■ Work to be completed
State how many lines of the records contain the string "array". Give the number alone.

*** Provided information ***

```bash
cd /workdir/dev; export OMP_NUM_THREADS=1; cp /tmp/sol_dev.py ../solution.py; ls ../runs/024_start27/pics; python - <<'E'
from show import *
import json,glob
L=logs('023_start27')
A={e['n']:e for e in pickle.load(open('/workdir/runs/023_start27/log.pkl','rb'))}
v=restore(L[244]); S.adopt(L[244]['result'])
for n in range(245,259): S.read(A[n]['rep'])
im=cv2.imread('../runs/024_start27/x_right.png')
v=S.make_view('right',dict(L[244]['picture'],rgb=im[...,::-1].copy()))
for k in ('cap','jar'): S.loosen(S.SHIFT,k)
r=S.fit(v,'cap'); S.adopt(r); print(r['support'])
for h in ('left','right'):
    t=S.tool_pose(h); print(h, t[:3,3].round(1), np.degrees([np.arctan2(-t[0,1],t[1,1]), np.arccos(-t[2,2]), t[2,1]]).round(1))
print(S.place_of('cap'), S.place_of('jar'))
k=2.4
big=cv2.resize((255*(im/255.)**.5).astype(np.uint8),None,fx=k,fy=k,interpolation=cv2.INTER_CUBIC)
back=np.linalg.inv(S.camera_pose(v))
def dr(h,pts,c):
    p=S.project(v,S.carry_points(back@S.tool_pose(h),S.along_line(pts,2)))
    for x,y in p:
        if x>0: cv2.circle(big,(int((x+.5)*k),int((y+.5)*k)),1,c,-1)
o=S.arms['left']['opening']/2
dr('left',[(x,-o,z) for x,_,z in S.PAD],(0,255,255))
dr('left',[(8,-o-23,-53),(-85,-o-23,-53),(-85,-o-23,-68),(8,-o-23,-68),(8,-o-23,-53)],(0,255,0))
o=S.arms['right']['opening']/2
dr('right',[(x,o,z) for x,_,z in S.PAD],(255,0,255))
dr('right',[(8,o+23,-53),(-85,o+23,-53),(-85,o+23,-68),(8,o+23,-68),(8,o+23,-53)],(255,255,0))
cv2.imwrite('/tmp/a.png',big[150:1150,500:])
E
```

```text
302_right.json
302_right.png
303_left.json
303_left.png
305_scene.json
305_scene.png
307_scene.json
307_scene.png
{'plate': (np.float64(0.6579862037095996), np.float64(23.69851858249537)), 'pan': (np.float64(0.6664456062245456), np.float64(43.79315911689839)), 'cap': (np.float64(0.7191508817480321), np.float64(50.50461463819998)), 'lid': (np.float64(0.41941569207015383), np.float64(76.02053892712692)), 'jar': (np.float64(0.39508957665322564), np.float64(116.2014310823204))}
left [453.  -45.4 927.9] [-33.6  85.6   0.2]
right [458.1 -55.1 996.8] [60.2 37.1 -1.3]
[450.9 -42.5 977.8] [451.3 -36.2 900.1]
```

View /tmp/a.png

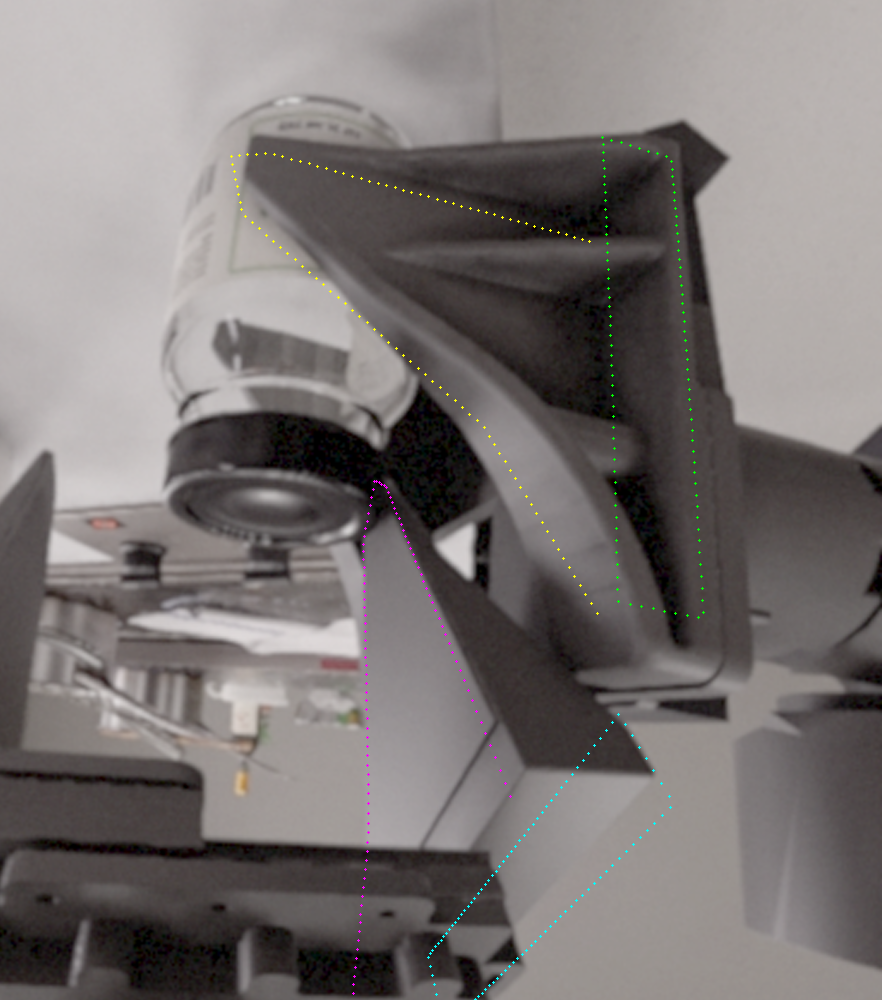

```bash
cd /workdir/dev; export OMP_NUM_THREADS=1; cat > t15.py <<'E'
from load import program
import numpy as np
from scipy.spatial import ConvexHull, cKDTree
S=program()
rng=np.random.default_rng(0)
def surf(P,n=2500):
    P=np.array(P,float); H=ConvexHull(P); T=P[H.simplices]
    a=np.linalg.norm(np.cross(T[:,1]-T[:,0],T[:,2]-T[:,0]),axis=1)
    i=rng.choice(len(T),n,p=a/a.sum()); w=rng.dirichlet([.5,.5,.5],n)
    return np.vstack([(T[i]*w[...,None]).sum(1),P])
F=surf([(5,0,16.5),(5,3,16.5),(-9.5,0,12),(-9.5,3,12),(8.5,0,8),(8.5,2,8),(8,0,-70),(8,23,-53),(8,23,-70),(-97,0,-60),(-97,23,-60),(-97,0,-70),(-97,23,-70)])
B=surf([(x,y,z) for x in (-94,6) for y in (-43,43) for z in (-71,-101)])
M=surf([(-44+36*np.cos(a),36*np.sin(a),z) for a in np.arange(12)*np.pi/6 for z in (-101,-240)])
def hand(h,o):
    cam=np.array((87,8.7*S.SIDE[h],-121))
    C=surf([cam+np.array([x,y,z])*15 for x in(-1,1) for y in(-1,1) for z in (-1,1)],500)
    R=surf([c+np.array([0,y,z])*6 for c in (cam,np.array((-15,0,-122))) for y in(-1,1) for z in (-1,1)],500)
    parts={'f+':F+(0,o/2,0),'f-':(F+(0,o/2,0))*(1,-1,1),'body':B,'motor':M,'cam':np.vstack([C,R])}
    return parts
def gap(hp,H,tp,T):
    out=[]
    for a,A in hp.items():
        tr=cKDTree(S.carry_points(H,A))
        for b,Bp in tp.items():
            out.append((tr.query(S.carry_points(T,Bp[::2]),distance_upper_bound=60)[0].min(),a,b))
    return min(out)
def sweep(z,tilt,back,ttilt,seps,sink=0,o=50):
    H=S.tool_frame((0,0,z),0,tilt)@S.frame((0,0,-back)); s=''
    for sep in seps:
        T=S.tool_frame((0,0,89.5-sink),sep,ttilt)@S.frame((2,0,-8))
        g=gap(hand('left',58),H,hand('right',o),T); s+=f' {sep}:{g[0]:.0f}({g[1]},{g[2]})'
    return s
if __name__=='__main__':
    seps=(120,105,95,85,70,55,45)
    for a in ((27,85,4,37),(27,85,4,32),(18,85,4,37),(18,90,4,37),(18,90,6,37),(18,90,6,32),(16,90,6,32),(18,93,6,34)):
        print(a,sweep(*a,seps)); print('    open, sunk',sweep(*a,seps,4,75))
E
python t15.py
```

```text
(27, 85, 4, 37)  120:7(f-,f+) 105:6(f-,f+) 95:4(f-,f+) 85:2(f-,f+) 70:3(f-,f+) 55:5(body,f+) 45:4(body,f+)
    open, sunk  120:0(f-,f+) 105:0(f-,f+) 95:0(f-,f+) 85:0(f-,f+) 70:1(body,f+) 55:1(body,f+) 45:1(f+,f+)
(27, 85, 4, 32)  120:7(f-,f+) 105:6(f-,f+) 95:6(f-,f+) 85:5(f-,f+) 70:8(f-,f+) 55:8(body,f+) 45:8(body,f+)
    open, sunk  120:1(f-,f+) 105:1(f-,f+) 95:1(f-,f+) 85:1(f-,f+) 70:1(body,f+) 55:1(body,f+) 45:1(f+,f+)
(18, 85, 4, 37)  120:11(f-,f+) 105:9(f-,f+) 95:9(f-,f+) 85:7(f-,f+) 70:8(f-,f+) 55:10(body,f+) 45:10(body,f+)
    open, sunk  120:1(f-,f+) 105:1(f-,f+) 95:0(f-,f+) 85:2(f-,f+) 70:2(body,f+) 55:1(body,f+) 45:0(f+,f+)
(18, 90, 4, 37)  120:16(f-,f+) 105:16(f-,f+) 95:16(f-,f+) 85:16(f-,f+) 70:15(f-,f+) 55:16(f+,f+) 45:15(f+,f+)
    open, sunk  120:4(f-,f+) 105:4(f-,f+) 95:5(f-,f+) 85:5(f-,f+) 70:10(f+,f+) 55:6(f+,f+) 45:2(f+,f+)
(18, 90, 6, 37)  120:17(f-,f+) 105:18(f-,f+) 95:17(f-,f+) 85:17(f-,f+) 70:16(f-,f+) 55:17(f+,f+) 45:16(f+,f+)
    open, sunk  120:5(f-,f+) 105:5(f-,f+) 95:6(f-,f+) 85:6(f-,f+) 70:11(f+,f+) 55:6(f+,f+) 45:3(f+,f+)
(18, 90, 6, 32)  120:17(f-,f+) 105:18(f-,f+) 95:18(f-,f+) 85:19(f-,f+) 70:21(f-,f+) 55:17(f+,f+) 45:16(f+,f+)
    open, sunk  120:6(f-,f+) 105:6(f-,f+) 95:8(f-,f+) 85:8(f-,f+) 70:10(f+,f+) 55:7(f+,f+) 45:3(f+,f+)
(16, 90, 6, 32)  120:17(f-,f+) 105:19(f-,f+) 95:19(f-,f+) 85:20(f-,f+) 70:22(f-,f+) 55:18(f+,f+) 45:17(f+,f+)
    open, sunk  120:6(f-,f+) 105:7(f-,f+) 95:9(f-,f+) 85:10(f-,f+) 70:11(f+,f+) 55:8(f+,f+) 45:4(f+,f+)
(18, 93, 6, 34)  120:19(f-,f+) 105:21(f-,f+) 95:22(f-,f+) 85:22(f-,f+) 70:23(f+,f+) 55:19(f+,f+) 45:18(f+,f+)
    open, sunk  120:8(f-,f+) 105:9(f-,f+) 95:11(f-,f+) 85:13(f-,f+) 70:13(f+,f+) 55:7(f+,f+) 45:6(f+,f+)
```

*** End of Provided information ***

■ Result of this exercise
4